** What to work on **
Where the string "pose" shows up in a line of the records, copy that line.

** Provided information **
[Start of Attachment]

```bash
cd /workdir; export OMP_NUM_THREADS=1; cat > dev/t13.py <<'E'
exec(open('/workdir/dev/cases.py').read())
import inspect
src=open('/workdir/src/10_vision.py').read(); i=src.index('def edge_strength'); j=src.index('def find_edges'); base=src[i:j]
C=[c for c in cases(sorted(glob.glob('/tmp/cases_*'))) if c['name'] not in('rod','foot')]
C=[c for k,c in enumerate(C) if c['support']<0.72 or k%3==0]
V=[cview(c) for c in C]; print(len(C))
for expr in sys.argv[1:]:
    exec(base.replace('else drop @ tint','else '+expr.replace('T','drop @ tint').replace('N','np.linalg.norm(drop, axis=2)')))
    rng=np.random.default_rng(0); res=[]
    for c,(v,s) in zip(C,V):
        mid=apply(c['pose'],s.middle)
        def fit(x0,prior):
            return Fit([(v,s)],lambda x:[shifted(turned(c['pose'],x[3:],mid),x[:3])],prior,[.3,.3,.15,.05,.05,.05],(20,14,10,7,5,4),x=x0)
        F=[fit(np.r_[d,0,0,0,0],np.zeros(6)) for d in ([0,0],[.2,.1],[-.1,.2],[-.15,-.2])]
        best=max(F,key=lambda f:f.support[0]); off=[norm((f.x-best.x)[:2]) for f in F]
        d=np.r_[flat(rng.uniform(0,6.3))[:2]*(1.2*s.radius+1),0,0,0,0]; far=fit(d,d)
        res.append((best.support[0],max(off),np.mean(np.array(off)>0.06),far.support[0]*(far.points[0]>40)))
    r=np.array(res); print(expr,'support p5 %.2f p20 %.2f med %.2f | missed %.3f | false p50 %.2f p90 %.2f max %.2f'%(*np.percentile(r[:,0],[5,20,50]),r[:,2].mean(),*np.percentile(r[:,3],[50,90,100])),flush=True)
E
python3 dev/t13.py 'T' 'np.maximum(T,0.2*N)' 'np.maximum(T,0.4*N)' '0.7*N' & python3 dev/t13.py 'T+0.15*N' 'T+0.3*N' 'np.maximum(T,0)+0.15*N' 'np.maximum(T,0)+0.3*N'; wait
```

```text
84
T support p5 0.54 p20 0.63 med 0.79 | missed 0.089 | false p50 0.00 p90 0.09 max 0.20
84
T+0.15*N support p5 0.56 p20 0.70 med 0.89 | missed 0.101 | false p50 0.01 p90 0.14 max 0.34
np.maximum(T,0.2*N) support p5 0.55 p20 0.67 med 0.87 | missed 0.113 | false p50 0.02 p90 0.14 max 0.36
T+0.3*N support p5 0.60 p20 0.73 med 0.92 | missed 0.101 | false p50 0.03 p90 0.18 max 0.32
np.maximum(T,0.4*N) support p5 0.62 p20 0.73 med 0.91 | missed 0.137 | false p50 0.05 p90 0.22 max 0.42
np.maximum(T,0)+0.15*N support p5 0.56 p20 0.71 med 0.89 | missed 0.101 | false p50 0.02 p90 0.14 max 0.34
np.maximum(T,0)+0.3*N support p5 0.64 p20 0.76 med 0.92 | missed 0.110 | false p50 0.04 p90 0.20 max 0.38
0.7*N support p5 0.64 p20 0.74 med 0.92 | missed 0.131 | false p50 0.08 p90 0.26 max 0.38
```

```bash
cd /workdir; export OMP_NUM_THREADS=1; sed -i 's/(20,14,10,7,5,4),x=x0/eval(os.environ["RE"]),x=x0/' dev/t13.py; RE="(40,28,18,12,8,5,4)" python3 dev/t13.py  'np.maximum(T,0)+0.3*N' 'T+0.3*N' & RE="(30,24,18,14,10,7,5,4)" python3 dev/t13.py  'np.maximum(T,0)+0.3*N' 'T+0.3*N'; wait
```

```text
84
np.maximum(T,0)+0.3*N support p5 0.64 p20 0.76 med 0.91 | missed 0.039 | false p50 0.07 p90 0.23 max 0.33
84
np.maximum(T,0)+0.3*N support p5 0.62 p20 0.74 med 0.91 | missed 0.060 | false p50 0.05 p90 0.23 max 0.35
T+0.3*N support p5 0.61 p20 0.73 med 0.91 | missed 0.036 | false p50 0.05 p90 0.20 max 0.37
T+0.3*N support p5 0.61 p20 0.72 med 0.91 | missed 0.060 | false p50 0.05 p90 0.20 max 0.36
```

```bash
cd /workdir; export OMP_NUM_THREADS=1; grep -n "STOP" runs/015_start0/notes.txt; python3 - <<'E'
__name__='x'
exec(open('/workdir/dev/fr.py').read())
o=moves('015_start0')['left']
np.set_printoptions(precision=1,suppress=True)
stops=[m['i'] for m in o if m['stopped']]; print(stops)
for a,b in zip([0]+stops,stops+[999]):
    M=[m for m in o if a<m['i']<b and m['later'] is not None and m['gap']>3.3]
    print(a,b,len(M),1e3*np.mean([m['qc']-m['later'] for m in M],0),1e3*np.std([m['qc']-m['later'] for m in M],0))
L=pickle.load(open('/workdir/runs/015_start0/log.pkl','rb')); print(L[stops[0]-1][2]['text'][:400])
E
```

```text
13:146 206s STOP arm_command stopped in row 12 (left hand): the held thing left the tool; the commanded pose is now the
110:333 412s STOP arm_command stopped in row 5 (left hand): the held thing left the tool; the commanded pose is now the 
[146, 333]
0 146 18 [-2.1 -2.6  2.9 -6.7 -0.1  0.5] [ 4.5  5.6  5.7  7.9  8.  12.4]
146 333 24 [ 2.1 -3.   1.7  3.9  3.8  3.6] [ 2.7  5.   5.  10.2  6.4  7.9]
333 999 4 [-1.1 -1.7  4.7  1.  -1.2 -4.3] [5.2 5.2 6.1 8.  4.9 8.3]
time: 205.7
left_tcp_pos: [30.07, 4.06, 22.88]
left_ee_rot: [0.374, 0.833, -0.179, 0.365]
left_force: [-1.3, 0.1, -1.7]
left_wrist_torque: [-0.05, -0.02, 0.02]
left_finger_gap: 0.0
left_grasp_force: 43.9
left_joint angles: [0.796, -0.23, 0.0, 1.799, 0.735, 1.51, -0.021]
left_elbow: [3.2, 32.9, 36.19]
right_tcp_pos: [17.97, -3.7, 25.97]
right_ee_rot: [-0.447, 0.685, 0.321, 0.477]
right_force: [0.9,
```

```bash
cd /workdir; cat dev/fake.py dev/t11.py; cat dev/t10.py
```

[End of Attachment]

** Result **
        mid=apply(c['pose'],s.middle)
            return Fit([(v,s)],lambda x:[shifted(turned(c['pose'],x[3:],mid),x[:3])],prior,[.3,.3,.15,.05,.05,.05],(20,14,10,7,5,4),x=x0)
13:146 206s STOP arm_command stopped in row 12 (left hand): the held thing left the tool; the commanded pose is now the
110:333 412s STOP arm_command stopped in row 5 (left hand): the held thing left the tool; the commanded pose is now the 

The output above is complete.